Les recours contre les impayés

Le recouvrement de créances consiste pour le créancier ou mandataire à user de tous les moyens légaux lors d’un impayé par un débiteur.

L’entreprise peut traiter cette procédure en interne via son service contentieux, ou externaliser le traitement administratif et judiciaire auprès de sociétés spécialisées en recouvrement de créances, ou encore vendre ses créances à des sociétés d’affacturage.

Le recouvrement amiable des impayés en pré-contentieux

- La lettre de relance

Lorsqu’un retard de paiement est constaté, l’envoi simple d’une lettre ou deux de rappel, rédigées de façon courtoise, permet parfois de découvrir les raisons de l’impayé et de régler la situation sans altérer les relations avec le client.

- La mise en demeure de payer

C’est une sommation de payer (mais sans aucune mention obligatoire) qui permet souvent d’éviter un contentieux, dans laquelle l’entreprise rappelle dans des termes clairs et formels les obligations du client.
La mise en demeure de payer peut être expédiée en lettre recommandée avec accusé de réception par le créancier ou transmise par un huissier.

Cette mise en demeure peut être utilisée comme preuve de la mauvaise foi du débiteur en cas d’impayé, et elle marque le début des intérêts de retard dus par le client.

- Le droit de rétention

Le créancier peut faire pression sur un débiteur en refusant de lui restituer un bien ou un document tant qu’il n’a pas été payé.
Ce droit peut être exercé sans qu’il ait à effectuer préalablement d’autres démarches. Par contre, le créancier ne peut pas vendre ou se servir du bien en question, et il doit en outre en prendre soin.
Si le débiteur subit un préjudice en raison de cette rétention, il peut saisir la justice. Le créancier peut dans certains cas être condamné à verser des dommages et intérêts si la restitution du bien est ordonnée.

Le recouvrement judiciaire des créances liquides, certaines et exigibles

- L’injonction de payer

C’est une procédure de recouvrement judiciaire qui permet d’obtenir un titre exécutoire sans devoir se faire assister par un avocat en cas d’impayé.

La procédure est rapide, peu onéreuse, et simple à réaliser : il suffit d’adresser une requête au président du tribunal de commerce dont le client dépend par lettre simple ou en la déposant au greffe du tribunal.

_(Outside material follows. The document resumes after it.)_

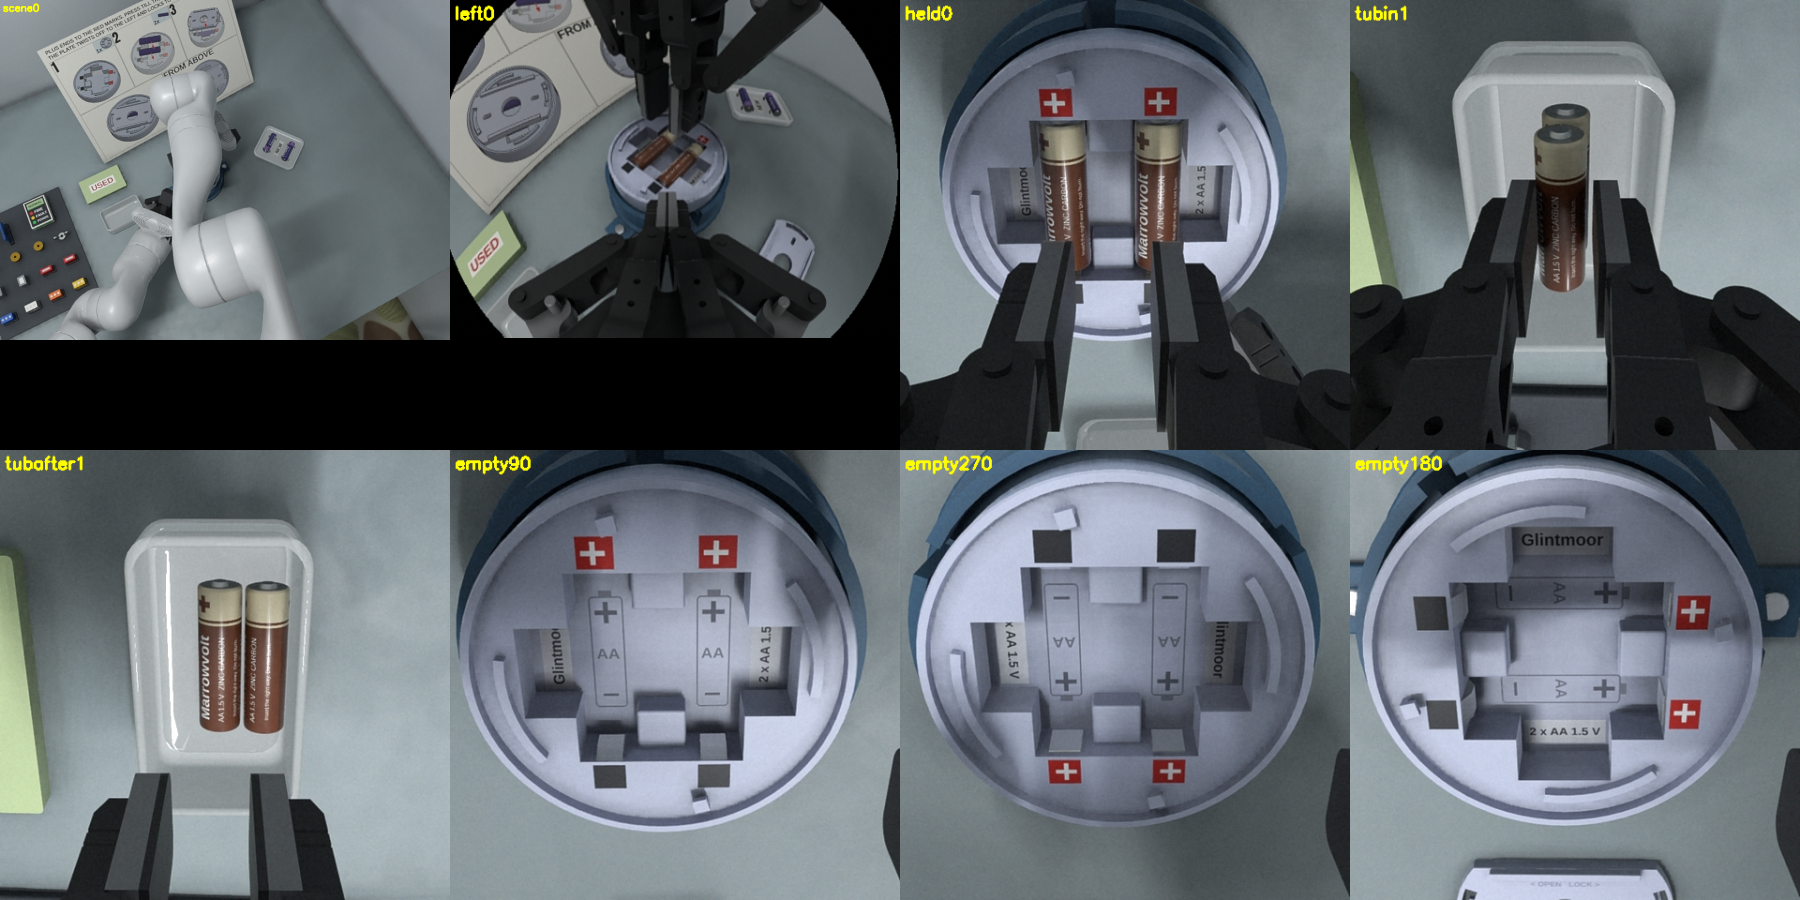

- L’assignation en paiement

C’est une procédure de droit commun plus longue et coûteuse utilisée lors d’un impayé, par laquelle un juge accorde un titre exécutoire de paiement. Les différentes parties doivent généralement être assistées par un avocat.

- L’assignation en référé

Par cette procédure, l’entreprise veut obtenir du juge des référés qu’il ordonne le versement d’une provision sur les sommes dues, notamment lorsque le débiteur est au bord du dépôt de bilan.
Le débiteur est assigné à comparaître devant le tribunal par un huissier de justice mandaté par l’entreprise.
L’assurance juridique, plus de sécurité pour les entreprises

Les compagnies d’assurances proposent pour la plupart des assurances « assistance juridique ». Certaines d’entre elles prennent en charge les frais de procédure occasionnés par les impayés.